平成25年度 事業報告書

平成25年度 事業報告書
社会福祉法人
幡多福祉会
Ⅰ 平成25年度事業の概要
(1) 重症心身障害児者をめぐる法改正に対する対応
当法人に関係する障害児者を巡る法改正は、ここ数年めまぐるしいものがある。
重症心身障害児者は長く児童福祉法の経過措置によって、18 歳以上の成人であっても児童
福祉法の適応を受け、児者一貫の体制でサービスの提供がなされてきた。しかし、平成 24
年 4 月に大きな法改正があり、18 歳未満は児童福祉法の、18 歳以上は障害者自立支援法の
適用を受けることになった。

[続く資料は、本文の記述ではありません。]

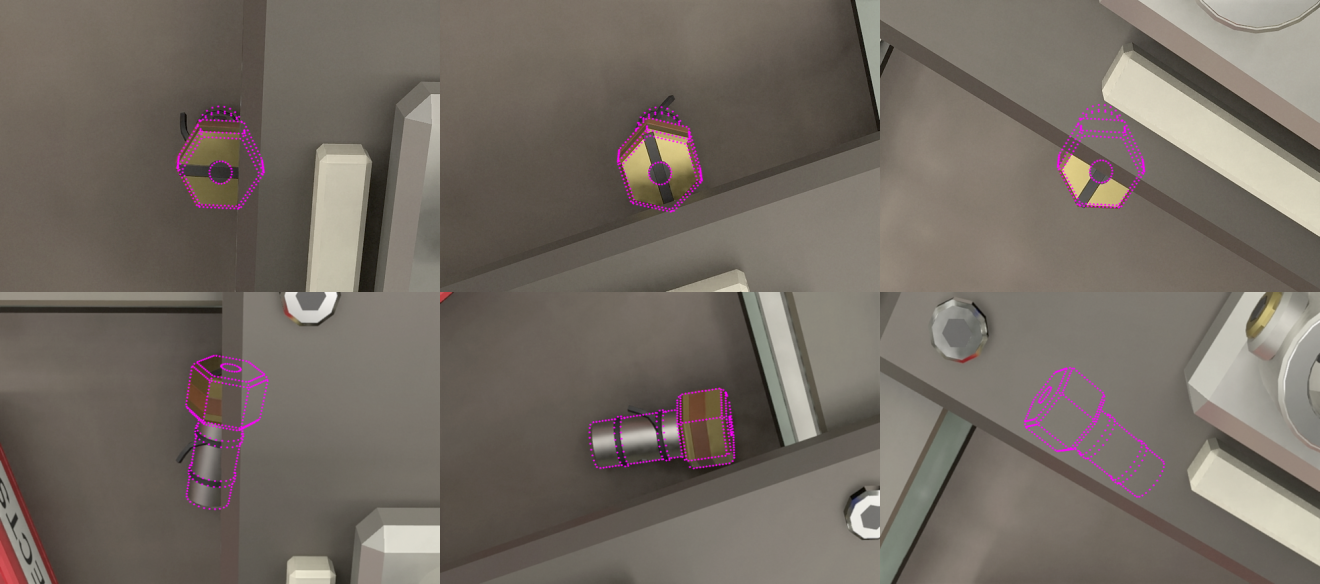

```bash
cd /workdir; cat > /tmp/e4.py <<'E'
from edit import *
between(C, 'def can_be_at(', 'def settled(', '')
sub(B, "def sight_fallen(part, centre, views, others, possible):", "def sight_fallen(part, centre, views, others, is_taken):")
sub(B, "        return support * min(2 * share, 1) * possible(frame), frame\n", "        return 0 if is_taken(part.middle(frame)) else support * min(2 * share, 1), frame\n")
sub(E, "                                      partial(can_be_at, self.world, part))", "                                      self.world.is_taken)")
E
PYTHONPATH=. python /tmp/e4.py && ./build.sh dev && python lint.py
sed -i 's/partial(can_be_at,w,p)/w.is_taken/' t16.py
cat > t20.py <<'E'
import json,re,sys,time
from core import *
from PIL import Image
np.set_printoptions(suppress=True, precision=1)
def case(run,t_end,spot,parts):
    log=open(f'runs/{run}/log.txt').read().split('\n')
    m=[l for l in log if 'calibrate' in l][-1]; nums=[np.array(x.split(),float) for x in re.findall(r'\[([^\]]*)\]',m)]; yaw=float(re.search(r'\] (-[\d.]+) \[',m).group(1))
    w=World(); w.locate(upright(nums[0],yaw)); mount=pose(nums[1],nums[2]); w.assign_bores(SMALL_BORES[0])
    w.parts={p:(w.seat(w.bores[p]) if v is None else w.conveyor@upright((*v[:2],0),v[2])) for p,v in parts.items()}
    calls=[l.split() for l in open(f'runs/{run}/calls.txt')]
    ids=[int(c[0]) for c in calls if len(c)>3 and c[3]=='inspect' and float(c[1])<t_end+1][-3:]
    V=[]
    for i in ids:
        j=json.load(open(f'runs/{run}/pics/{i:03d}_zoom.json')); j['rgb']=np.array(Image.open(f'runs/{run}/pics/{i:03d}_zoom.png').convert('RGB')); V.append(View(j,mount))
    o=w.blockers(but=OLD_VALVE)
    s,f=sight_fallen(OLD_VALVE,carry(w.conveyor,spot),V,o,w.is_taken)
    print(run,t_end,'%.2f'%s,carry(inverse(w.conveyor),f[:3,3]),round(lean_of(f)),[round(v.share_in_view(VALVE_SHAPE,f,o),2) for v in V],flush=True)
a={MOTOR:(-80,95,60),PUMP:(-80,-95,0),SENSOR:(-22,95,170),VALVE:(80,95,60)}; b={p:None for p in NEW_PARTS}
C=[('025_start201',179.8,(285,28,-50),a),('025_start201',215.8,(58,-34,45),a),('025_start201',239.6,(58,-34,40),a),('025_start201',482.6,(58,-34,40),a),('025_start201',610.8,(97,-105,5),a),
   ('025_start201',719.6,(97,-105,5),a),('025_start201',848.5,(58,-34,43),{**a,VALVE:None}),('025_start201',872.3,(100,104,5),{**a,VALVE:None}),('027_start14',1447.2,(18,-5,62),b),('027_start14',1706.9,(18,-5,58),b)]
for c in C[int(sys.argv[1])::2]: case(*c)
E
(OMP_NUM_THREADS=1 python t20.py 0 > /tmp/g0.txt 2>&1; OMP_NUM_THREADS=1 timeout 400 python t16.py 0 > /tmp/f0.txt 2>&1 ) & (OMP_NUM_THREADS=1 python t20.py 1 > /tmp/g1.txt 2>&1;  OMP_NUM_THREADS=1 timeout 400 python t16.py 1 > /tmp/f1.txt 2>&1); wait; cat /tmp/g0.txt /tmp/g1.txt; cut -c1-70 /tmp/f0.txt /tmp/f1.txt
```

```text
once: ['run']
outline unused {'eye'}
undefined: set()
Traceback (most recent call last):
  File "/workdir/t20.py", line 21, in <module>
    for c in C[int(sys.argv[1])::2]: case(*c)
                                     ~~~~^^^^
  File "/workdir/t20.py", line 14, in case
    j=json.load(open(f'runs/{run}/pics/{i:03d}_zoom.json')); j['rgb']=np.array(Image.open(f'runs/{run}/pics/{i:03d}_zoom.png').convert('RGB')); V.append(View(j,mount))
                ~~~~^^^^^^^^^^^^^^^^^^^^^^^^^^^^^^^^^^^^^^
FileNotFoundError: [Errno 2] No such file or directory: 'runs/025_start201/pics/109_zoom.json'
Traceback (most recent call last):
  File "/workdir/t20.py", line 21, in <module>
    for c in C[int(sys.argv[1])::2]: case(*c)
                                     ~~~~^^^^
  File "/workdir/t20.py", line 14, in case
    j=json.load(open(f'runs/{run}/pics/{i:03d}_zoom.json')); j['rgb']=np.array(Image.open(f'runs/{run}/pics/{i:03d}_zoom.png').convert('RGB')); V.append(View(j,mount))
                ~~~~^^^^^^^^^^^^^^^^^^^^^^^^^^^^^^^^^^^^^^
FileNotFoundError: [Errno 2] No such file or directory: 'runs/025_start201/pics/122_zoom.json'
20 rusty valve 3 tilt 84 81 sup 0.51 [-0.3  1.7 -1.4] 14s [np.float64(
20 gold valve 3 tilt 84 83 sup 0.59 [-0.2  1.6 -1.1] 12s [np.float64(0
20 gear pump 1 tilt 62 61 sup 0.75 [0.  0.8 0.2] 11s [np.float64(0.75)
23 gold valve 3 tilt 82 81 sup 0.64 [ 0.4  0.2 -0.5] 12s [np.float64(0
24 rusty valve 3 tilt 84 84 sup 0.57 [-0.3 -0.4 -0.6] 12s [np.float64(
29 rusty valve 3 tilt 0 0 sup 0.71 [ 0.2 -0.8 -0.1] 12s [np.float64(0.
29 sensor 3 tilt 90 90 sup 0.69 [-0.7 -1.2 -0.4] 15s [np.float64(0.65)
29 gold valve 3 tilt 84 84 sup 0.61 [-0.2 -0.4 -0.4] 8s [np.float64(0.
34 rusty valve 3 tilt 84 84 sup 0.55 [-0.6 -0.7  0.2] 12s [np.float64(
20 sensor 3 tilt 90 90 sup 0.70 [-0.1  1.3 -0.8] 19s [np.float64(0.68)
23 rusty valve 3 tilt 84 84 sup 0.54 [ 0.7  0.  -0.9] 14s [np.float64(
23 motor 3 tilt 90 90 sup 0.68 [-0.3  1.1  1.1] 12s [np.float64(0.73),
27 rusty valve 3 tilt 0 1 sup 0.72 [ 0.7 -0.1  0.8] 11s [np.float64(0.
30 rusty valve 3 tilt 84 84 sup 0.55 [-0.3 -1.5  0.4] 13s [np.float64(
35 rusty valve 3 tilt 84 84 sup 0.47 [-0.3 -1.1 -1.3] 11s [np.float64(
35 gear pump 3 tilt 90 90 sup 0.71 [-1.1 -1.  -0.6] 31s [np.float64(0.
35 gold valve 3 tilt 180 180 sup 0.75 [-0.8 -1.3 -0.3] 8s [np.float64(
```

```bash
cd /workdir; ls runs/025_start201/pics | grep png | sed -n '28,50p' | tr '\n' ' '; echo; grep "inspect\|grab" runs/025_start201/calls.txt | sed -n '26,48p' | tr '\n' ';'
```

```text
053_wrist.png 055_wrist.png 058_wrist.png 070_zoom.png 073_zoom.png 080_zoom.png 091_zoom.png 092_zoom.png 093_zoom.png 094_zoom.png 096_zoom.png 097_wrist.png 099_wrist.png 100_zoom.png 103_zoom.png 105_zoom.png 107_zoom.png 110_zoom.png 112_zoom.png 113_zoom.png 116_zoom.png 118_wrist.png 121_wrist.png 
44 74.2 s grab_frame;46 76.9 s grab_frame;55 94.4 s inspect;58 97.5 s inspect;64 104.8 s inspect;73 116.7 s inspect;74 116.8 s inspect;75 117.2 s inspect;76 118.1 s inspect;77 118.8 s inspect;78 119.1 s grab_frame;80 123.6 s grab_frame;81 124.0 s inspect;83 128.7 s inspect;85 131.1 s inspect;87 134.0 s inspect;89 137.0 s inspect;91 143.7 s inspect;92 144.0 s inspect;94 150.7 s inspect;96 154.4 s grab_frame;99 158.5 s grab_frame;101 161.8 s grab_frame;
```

そのわずか 1 年後の平成 25 年 4 月に、障害者自立支援法その
ものが廃止され、新たに障害者総合支援法が制定された。平成 25 年 4 月の法改正では基本
理念を改正して障害者の定義に難病等を追加するとともに、
「障害程度区分」を見直し「障
害支援区分」とし、重度訪問介護の対象者の拡大や、ケアホームのグループホームへの一
元化などの見直しが行われた。
当法人の平成 25 年度の事業執行に当たっては、制度改正によって利用者にサービスの低
下をきたさないよう十分な配慮をおこなうとともに、新たに児童デイサービスを開始する
など、地域における障害児者へのサービスの向上に努めた。
(2) 法人運営
昨年度来、政府の規制改革会議等の諸会議において、社会福祉法人に関わるさまざまな
指摘がなされ、厚生労働省内に設けられた「社会福祉法人の在り方等に関する検討会」で
は、制度の見直しを含めた社会福祉法人の今後の在り方についての検討が進められている。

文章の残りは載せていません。